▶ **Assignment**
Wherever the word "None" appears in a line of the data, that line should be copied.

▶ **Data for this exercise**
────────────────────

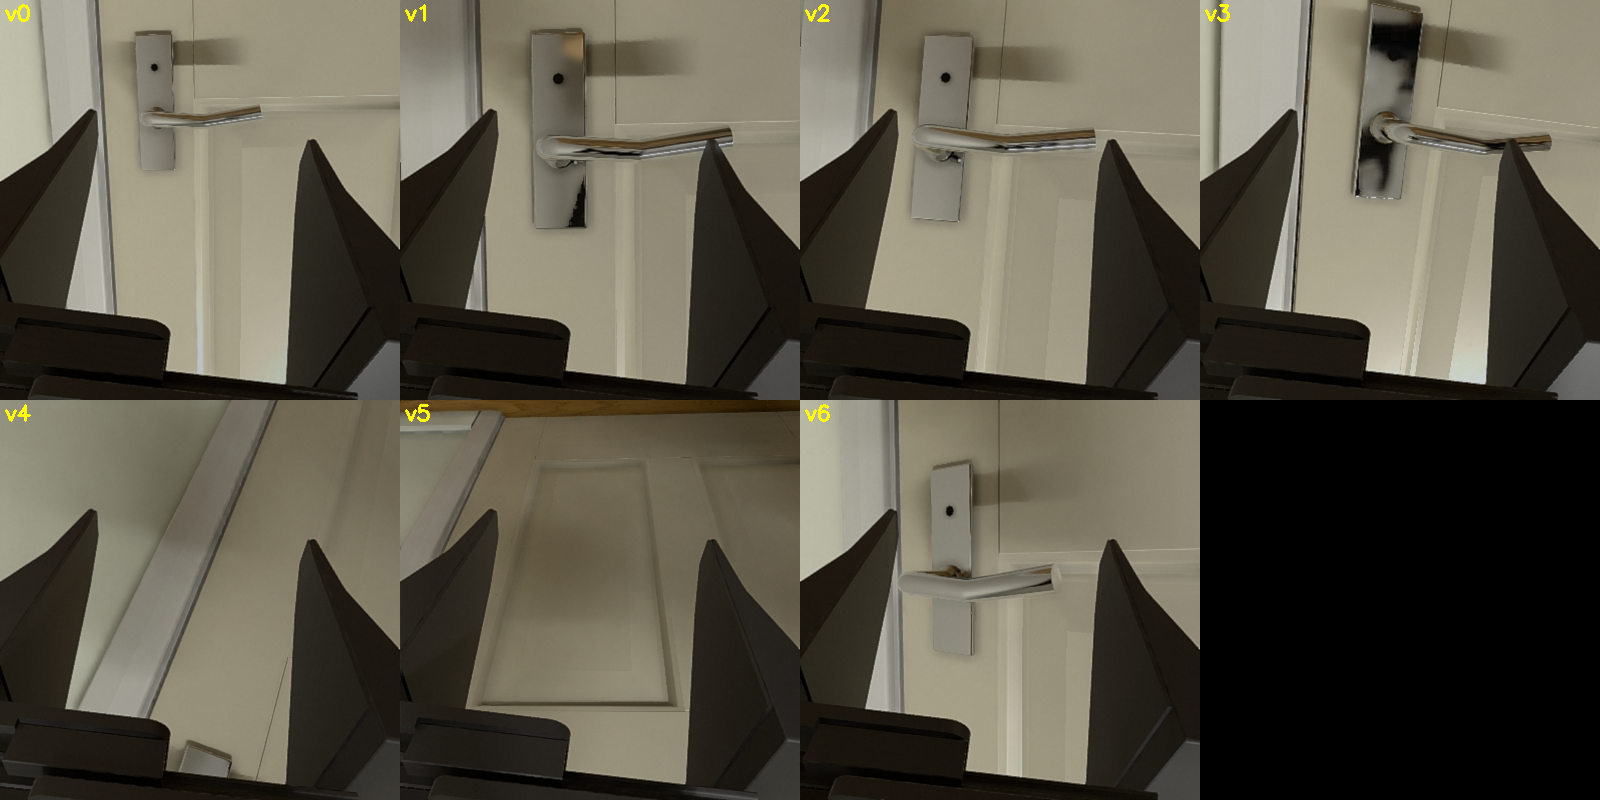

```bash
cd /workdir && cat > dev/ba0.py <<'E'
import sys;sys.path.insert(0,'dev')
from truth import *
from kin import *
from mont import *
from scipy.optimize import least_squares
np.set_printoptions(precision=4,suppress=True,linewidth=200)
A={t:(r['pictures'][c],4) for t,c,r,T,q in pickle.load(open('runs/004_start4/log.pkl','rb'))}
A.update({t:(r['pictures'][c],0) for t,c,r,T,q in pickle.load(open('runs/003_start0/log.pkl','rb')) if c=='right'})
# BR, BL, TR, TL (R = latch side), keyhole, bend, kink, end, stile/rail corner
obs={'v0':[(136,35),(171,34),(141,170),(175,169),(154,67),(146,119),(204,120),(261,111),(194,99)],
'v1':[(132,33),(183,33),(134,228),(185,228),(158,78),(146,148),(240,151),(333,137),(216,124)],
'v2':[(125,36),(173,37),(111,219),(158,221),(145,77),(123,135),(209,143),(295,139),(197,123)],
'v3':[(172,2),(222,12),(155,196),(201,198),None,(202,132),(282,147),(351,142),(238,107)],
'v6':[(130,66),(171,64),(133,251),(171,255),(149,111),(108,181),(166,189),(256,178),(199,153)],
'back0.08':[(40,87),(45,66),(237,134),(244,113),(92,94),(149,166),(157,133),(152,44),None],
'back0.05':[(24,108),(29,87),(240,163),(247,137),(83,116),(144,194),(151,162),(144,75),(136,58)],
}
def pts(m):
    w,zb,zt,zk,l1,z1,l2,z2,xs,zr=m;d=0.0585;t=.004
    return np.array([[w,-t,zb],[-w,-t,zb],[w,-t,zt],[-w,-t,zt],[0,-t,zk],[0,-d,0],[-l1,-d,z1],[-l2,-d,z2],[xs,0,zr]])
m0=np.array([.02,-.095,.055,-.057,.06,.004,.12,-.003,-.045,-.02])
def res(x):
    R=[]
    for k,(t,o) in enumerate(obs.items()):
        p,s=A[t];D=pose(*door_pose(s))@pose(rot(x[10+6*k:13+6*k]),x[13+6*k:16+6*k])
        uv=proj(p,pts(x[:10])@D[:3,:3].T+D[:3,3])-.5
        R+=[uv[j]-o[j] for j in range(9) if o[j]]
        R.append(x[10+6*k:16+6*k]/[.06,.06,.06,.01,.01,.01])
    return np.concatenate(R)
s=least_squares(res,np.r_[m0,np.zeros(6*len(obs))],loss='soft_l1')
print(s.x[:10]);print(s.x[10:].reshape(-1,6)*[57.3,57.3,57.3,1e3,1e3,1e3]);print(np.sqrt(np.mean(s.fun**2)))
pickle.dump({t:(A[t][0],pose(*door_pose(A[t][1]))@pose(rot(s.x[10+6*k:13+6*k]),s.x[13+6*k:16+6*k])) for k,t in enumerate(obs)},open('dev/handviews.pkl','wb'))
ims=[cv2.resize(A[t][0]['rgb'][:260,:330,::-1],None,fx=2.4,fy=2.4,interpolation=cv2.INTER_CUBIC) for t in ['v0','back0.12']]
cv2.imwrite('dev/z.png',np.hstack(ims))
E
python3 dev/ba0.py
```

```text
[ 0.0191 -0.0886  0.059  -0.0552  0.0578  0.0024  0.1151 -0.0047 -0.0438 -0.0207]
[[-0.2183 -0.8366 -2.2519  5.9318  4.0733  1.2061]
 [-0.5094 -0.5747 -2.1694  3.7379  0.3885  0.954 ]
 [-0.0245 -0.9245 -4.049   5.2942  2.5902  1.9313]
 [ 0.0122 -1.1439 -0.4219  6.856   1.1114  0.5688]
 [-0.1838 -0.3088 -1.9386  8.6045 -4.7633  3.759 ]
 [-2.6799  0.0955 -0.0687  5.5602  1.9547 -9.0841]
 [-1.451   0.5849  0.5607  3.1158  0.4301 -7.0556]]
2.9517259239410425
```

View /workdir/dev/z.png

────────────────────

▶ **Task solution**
'v3':[(172,2),(222,12),(155,196),(201,198),None,(202,132),(282,147),(351,142),(238,107)],
'back0.08':[(40,87),(45,66),(237,134),(244,113),(92,94),(149,166),(157,133),(152,44),None],
ims=[cv2.resize(A[t][0]['rgb'][:260,:330,::-1],None,fx=2.4,fy=2.4,interpolation=cv2.INTER_CUBIC) for t in ['v0','back0.12']]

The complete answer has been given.